Davanti a me, la ricostruzione delle facciate del Ghetto di Varsavia, un luogo che fu abitato da oltre 400.000 persone. Percorro quel passaggio stretto, oppressivo, nel quale ogni passo risuona come un’eco sorda. Mi sento osservata da occhi invisibili, come se le mura trattenessero i respiri di chi lì ha vissuto, sofferto, resistito. E poi la storia accelera: 1940, creazione del Ghetto. E così si continua con la fame, le epidemie. Il 1942 è si apre una finestra sulla deportazione. “L’Umschlagplatz” e sembra di percepire vagoni piombati diretti a Treblinka… e poi la storia continua, fino ad arrivare alla rivolta.

Il 19 aprile 1943, giorno di Pasqua cristiana e della Pasqua ebraica, comincia l’insurrezione del Ghetto di Varsavia, che non è stata un atto strategico, ma un ultimo grido di disperata dignità. Giovani, ragazzi, uomini e donne armati di poche pistole, qualche granata artigianale, una manciata di molotov, combatterono fino all’ultimo contro un esercito professionista, contro la macchina perfetta dell’orrore. Le SS incendiarono interi isolati per stanarli. I combattenti scesero nei canali fognari, ma uno a uno furono uccisi o catturati. Quasi nessuno sopravvisse. Alla fine della rivolta, il Ghetto non esisteva più. Restarono solo macerie, fumo e corpi.

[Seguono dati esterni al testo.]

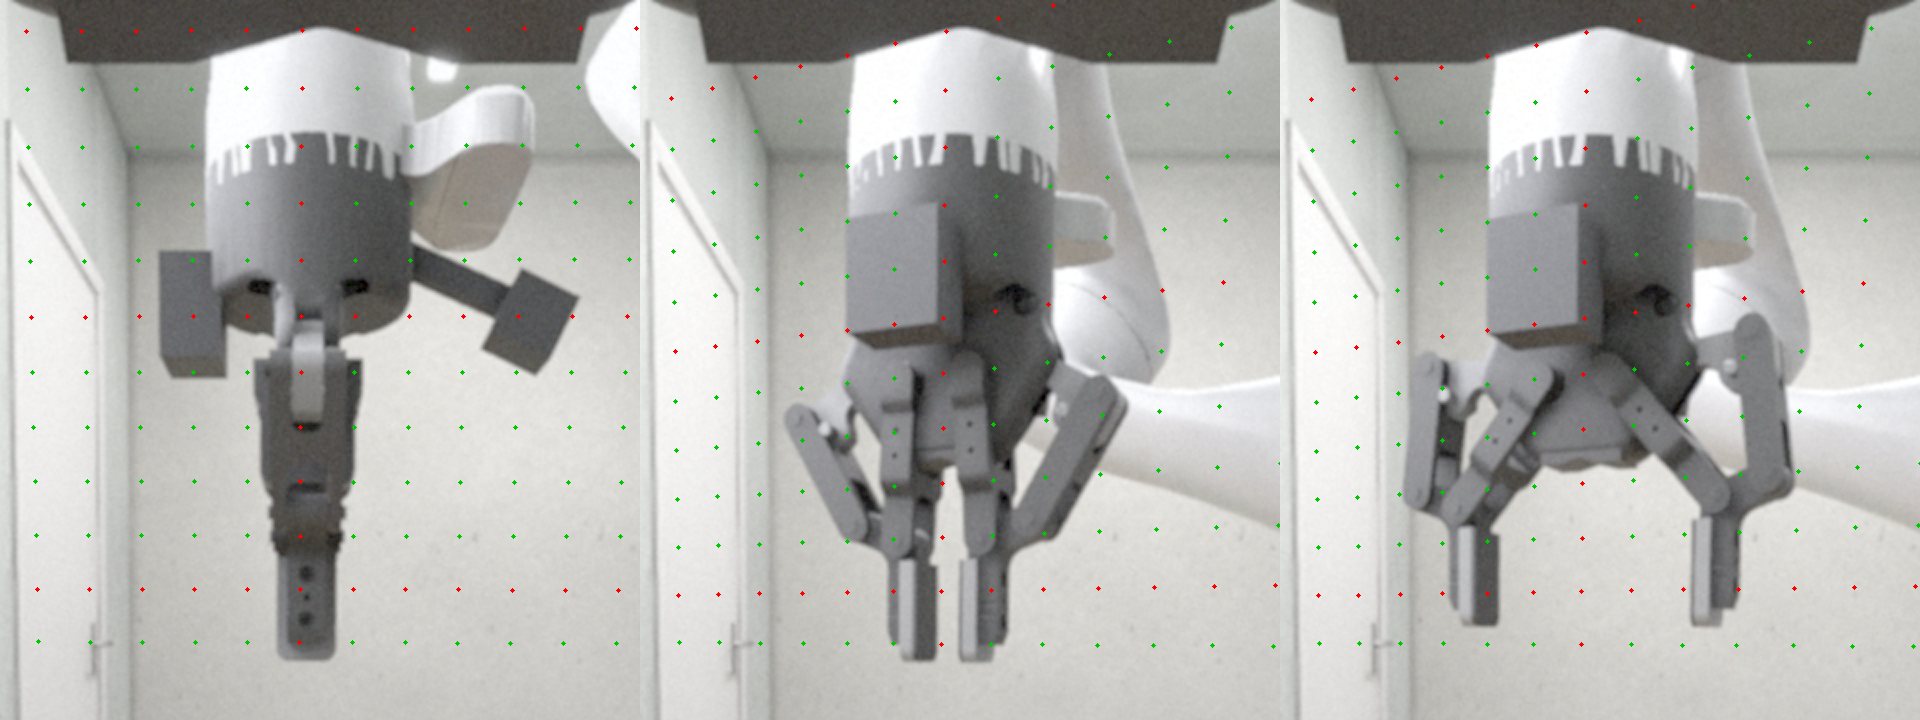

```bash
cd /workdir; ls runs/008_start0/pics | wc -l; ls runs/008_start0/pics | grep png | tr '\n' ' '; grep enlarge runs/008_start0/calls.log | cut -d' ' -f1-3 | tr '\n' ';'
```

Quelle immagini, al POLIN, non sono fotografie, sono ferite ancora aperte. Sotto il museo, archeologi hanno ritrovato oggetti sepolti: chiavi, bicchieri, bottoni, bambole, resti di lettere. Oggetti di chi non è tornato. Oggetti semplici, domestici, quotidiani. Oggetti che gridano. E tra quegli oggetti, il volto dei bambini. Bambini in fila, bambini con il cappotto troppo grande, bambini che si tengono per mano, condotti verso la morte. È qui che il cuore si spezza, che la memoria non basta. È qui che penso alle parole di Primo Levi, e la sua voce rinasce nella mia mente: “Considerate se questo è un uomo…”. In quel momento comprendo pienamente cosa significava per lui la parola “abiezione”: il degrado dell’uomo, la sua perdita di sé. La freddezza razionale con cui un popolo organizzò lo sterminio di un altro, la burocrazia della morte, la sua precisione. Poi viene naturale pensare alle liste, agli elenchi, i trasporti, le camere a gas, le fosse comuni. Infatti, il Museo di POLIN ha questo potere: il potere di farti vivere tutte le scene.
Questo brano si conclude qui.